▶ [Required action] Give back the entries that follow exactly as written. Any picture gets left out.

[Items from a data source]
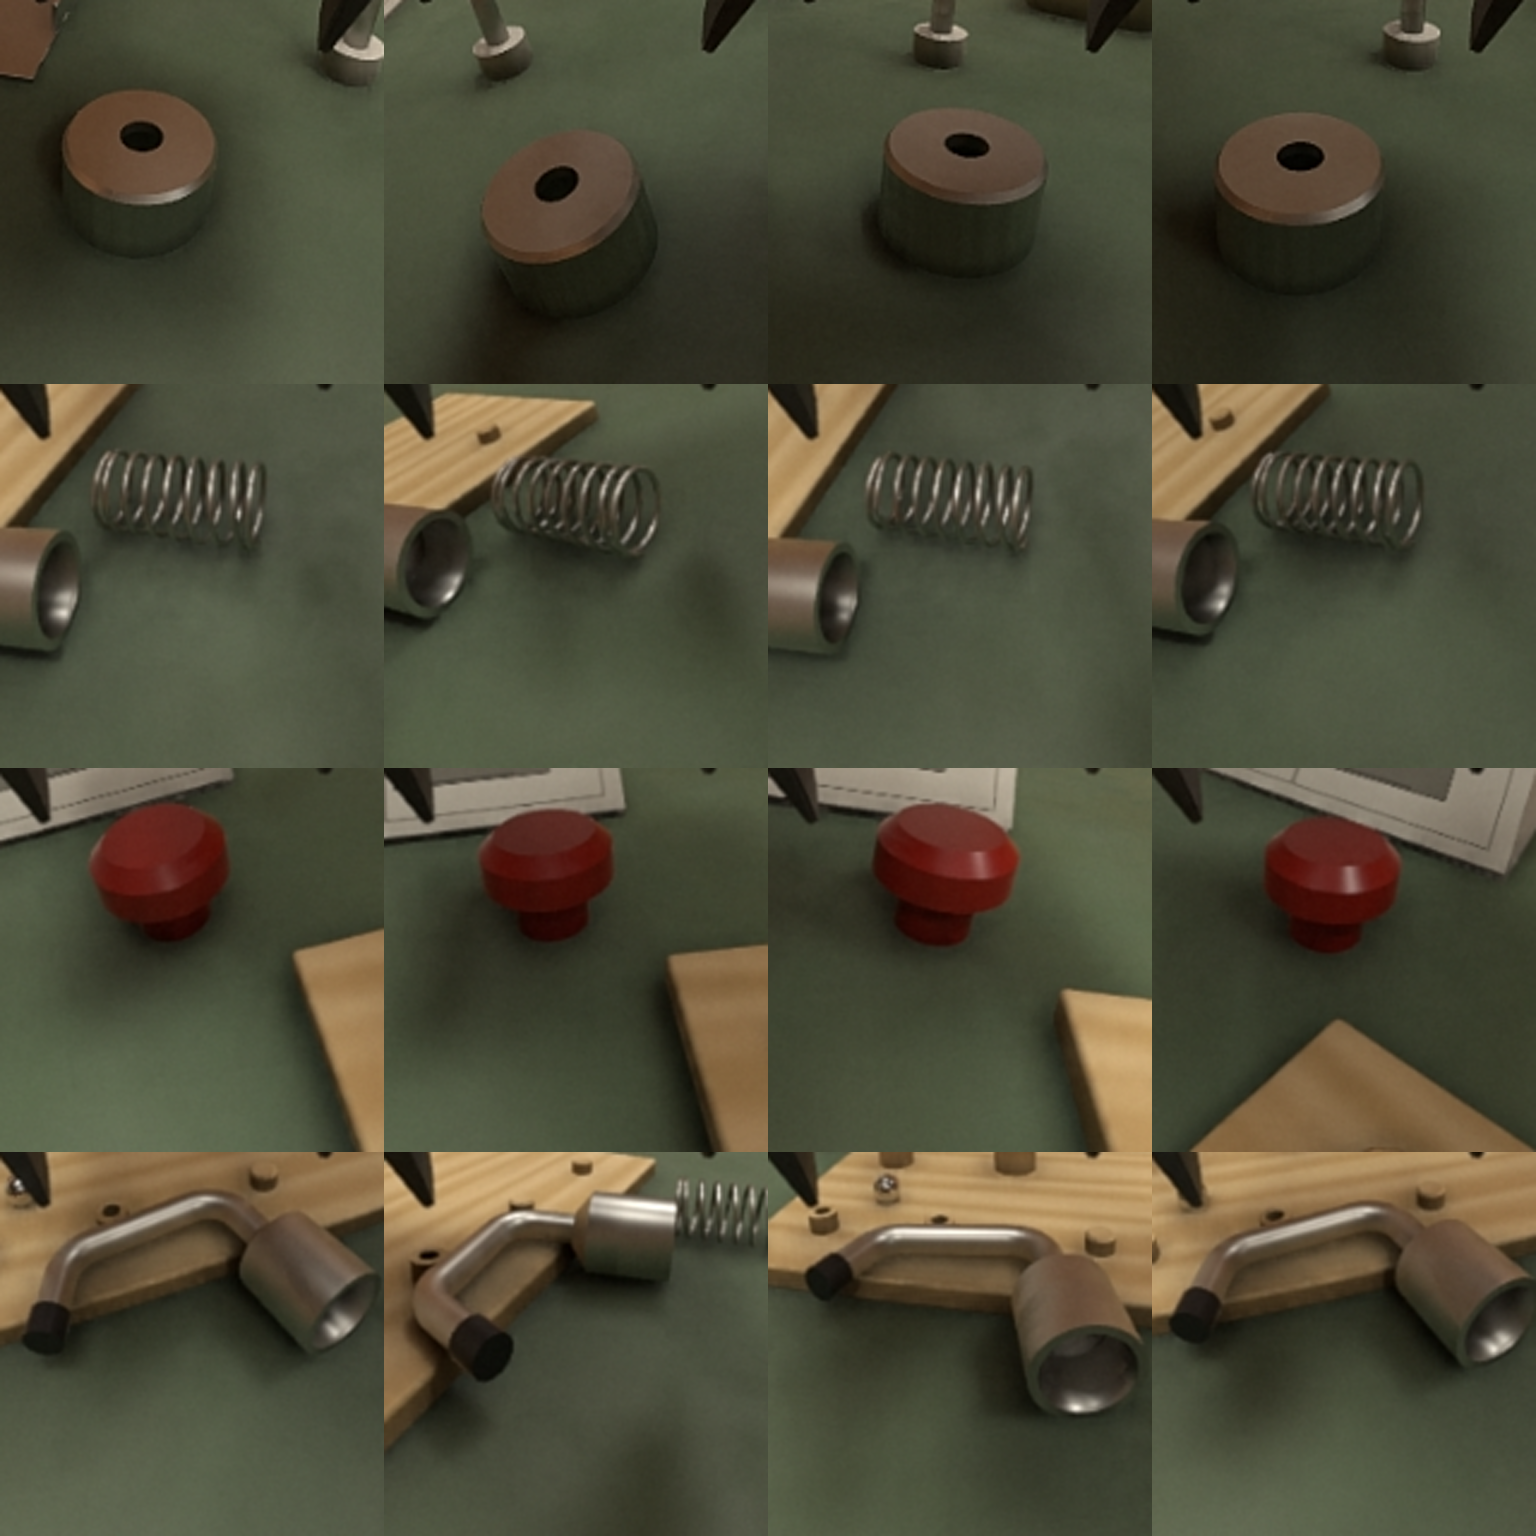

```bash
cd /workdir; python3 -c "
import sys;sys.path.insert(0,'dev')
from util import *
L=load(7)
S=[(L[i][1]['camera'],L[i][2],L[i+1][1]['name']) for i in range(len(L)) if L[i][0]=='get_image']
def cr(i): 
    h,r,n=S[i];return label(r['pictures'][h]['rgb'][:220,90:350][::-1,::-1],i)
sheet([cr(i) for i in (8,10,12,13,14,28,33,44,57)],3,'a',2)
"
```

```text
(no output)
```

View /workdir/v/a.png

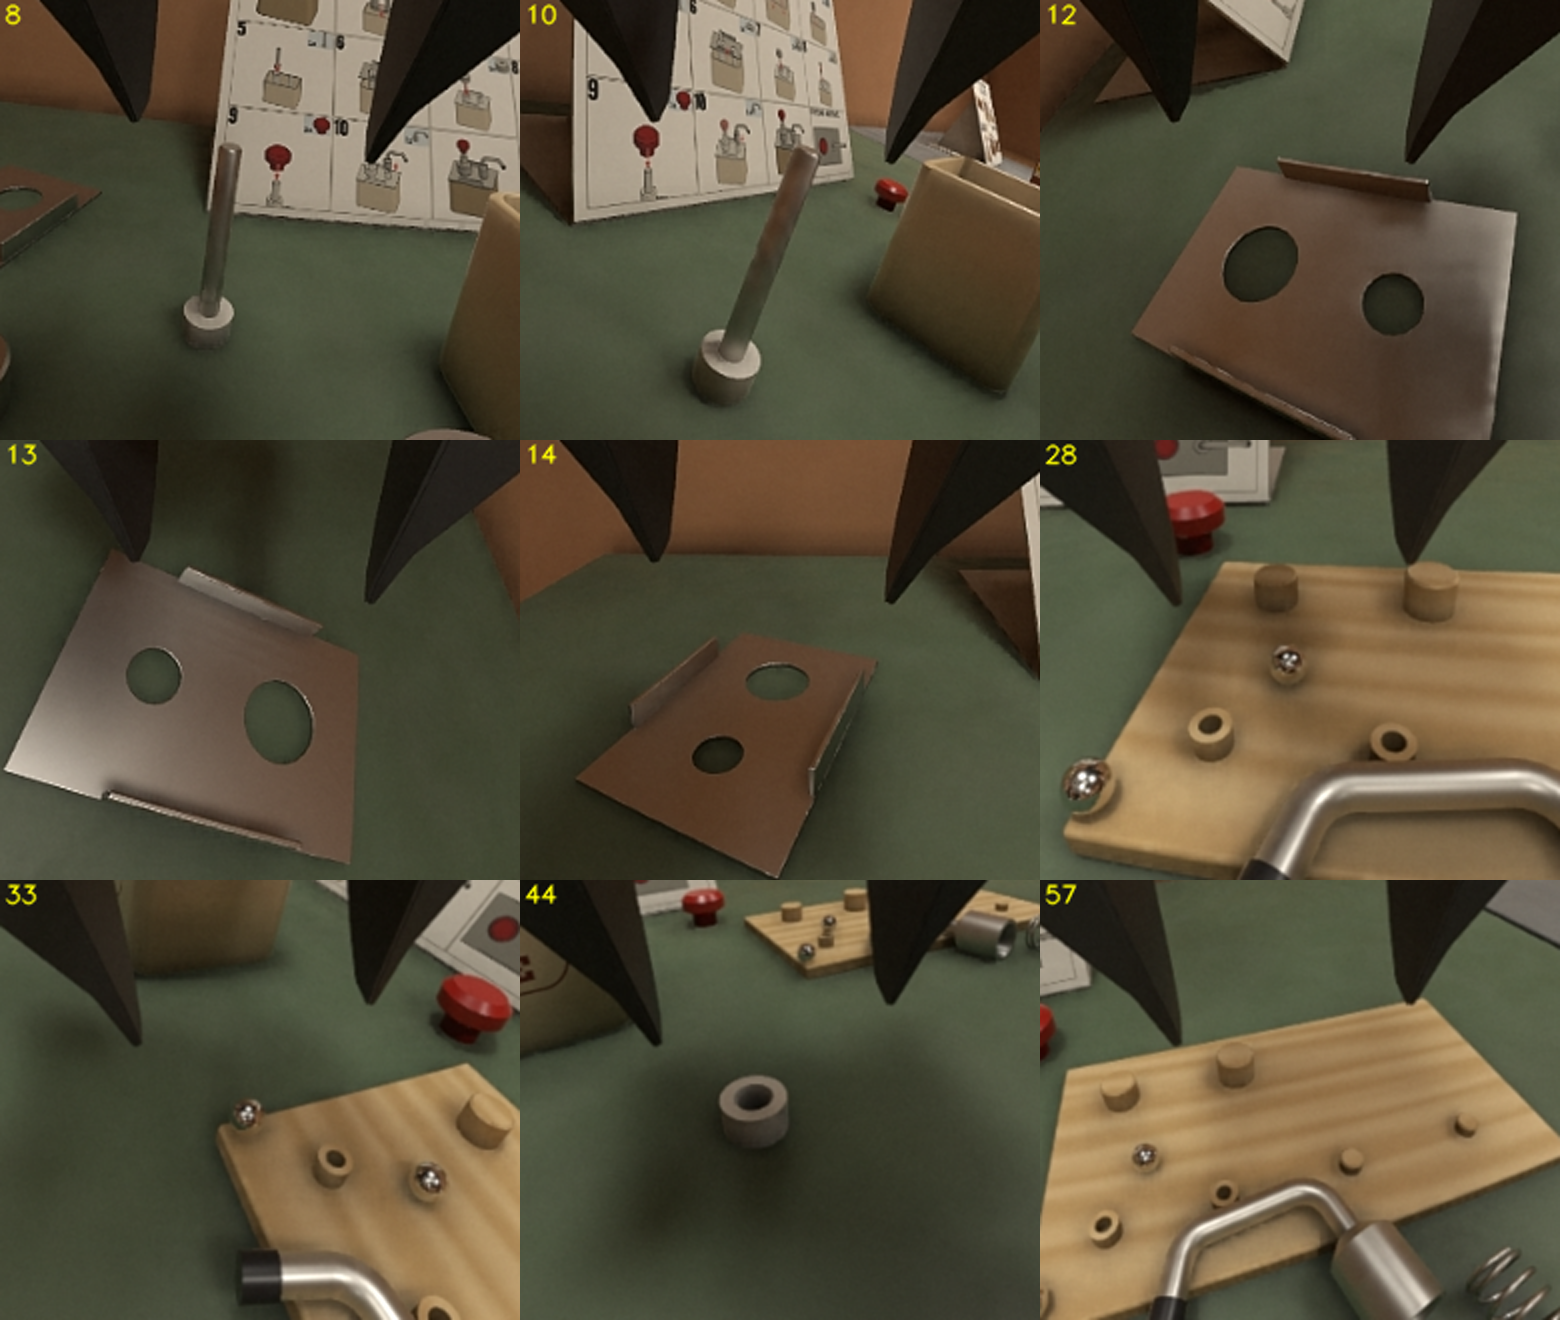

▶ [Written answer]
```bash
cd /workdir; python3 -c "
import sys;sys.path.insert(0,'dev')
from util import *
L=load(7)
S=[(L[i][1]['camera'],L[i][2],L[i+1][1]['name']) for i in range(len(L)) if L[i][0]=='get_image']
def cr(i): 
    h,r,n=S[i];return label(r['pictures'][h]['rgb'][:220,90:350][::-1,::-1],i)
sheet([cr(i) for i in (8,10,12,13,14,28,33,44,57)],3,'a',2)
"
```

```text
(no output)
```

View /workdir/v/a.png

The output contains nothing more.